In the field of engineering and materials science, the identification of concealed structures or imperfections within materials is of paramount importance.
Conventional terahertz imaging systems leverage the unique property of terahertz waves to penetrate materials that are visually opaque.
These systems have been developed to uncover the internal structures of various materials, offering significant advantages in a wide range of applications, including industrial quality control, security screening, biomedicine, and defense.
However, most existing terahertz imaging setups suffer from limited throughput, bulkiness, and the need for raster scanning to capture images of concealed features.
To revolutionize this approach, researchers from the UCLA Samueli School of Engineering and the California NanoSystems Institute have devised an innovative terahertz sensor.
This sensor can swiftly identify hidden defects or objects within a target sample volume using a single-pixel spectroscopic terahertz detector.
Instead of the traditional method involving point-by-point scanning and digital image formation, this sensor examines the entire volume of the test sample illuminated with terahertz radiation in a single snapshot without the need to generate or digitally process an image of the sample.
Led by Dr. Aydogan Ozcan, Chancellor's Professor of Electrical & Computer Engineering, and Dr.
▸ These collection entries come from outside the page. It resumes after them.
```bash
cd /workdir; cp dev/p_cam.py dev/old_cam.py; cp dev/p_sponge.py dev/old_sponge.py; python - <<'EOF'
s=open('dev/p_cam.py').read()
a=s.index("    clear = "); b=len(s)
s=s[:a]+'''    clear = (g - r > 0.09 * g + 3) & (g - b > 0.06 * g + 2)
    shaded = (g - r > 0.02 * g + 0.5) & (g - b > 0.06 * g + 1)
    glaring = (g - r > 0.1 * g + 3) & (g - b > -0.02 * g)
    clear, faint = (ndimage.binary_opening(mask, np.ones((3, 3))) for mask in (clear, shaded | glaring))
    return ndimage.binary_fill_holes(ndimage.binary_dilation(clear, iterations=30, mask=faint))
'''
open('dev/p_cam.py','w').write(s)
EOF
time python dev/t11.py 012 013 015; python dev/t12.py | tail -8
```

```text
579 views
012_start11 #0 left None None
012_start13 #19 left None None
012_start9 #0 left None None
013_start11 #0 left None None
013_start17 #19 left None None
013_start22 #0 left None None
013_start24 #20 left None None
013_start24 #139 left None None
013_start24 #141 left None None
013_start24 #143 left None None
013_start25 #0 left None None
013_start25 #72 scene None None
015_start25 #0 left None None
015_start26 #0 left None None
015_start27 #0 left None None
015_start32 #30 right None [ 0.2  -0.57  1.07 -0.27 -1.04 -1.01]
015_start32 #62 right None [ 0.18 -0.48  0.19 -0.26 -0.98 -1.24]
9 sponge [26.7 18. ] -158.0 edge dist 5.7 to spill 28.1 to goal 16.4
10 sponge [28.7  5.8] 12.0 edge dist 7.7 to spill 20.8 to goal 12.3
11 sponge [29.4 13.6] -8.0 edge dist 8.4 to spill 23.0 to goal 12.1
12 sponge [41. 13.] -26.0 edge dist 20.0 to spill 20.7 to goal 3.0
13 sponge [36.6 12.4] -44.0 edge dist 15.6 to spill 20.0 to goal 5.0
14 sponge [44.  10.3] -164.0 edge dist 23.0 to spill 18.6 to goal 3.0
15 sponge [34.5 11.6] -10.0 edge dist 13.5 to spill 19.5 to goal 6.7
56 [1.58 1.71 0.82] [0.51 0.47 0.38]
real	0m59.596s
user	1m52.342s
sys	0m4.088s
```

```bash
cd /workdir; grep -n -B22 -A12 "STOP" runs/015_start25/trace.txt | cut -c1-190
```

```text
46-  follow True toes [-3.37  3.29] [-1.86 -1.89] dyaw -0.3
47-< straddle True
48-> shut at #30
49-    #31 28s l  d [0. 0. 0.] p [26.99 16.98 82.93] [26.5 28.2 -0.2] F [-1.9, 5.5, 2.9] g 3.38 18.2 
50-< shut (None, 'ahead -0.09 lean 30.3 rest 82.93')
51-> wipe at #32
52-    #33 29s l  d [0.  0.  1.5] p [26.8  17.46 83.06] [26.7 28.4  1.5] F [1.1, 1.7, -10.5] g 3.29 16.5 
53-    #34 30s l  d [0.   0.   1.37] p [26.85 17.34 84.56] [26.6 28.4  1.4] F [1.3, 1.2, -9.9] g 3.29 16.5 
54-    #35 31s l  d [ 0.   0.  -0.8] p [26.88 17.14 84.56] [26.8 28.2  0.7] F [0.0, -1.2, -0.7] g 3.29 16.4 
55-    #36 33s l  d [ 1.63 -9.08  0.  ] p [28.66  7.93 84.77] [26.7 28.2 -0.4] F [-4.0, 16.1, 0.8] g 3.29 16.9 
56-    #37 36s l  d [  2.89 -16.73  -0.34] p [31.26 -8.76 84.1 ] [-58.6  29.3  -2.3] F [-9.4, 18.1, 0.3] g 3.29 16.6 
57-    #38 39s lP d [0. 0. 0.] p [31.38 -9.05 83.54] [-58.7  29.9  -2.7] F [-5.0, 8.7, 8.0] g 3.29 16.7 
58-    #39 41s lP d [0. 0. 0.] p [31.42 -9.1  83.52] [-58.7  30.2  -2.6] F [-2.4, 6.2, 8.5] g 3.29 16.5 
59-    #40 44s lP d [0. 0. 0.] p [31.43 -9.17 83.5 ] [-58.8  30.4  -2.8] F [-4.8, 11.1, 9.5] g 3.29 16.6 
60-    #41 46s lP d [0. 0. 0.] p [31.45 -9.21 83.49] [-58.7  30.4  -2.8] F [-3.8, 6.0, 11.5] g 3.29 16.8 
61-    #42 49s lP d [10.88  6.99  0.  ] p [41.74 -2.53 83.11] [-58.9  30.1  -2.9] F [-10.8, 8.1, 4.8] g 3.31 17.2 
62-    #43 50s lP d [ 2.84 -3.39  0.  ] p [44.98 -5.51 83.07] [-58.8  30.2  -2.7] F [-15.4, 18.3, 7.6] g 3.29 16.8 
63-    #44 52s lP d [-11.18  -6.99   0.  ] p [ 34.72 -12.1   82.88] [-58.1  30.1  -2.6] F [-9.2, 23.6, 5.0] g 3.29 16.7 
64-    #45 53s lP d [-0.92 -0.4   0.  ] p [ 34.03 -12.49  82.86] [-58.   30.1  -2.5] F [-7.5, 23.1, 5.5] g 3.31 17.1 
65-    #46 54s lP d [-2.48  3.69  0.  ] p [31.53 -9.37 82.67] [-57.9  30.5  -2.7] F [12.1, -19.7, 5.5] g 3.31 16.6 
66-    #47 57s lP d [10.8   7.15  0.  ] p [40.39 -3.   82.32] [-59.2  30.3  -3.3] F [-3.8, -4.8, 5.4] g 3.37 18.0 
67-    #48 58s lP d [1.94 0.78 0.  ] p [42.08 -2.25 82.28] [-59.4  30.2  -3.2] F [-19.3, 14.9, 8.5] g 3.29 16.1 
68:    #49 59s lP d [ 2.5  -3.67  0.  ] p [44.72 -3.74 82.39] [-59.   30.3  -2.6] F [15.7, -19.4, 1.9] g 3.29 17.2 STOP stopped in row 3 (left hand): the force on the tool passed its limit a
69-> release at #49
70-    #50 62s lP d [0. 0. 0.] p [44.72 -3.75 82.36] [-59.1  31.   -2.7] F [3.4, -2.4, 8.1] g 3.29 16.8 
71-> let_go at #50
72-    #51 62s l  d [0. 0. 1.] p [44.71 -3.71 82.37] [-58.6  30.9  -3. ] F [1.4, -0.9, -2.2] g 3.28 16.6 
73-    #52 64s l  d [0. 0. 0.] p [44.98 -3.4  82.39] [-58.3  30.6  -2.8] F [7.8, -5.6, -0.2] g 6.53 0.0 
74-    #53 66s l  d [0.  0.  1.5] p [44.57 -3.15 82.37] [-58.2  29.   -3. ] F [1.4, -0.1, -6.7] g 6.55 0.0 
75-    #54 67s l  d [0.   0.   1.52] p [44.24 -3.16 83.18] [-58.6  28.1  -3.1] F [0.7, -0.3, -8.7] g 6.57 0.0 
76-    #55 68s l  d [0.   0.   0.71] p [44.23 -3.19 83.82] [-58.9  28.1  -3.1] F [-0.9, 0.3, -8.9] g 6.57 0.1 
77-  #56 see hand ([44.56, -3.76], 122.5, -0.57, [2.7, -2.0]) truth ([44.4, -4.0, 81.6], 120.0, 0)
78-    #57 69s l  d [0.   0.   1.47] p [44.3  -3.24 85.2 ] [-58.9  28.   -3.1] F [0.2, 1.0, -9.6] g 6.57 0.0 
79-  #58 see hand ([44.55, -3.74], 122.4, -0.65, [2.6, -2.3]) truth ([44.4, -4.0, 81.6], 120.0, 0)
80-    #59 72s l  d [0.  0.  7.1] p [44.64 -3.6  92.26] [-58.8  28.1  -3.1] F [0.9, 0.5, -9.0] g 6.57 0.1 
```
Mona Jarrahi, the Northrop Grumman Endowed Chair at UCLA, this sensor functions as an all-optical processor, adept at detecting and categorizing unexpected wave sources resulting from diffraction through concealed defects.
The study has been published in the journal Nature Communications.
It is a shift in how we view and harness terahertz imaging and sensing as we move away from traditional methods toward more efficient, AI-driven, all-optical sensing systems.
Dr. Aydogan Ozcan, Associate Director, California NanoSystems Institute, UCLA Engineering Institute for Technology Advancement
The novel sensor is constructed with a sequence of diffractive layers, which are automatically fine-tuned through the application of deep learning algorithms.
Once this optimization process is complete, the layers are translated into a tangible prototype using additive manufacturing techniques like 3D printing. Consequently, the system can engage in all-optical processing, eliminating the cumbersome requirements of raster scanning or digital image acquisition and processing.
It is like the sensor has its own built-in intelligence. Our design comprises several diffractive layers that modify the input terahertz spectrum depending on the presence or absence of hidden structures or defects within materials under test. Think of it as giving our sensor the capability to 'sense and respond' based on what it 'sees' at the speed of light.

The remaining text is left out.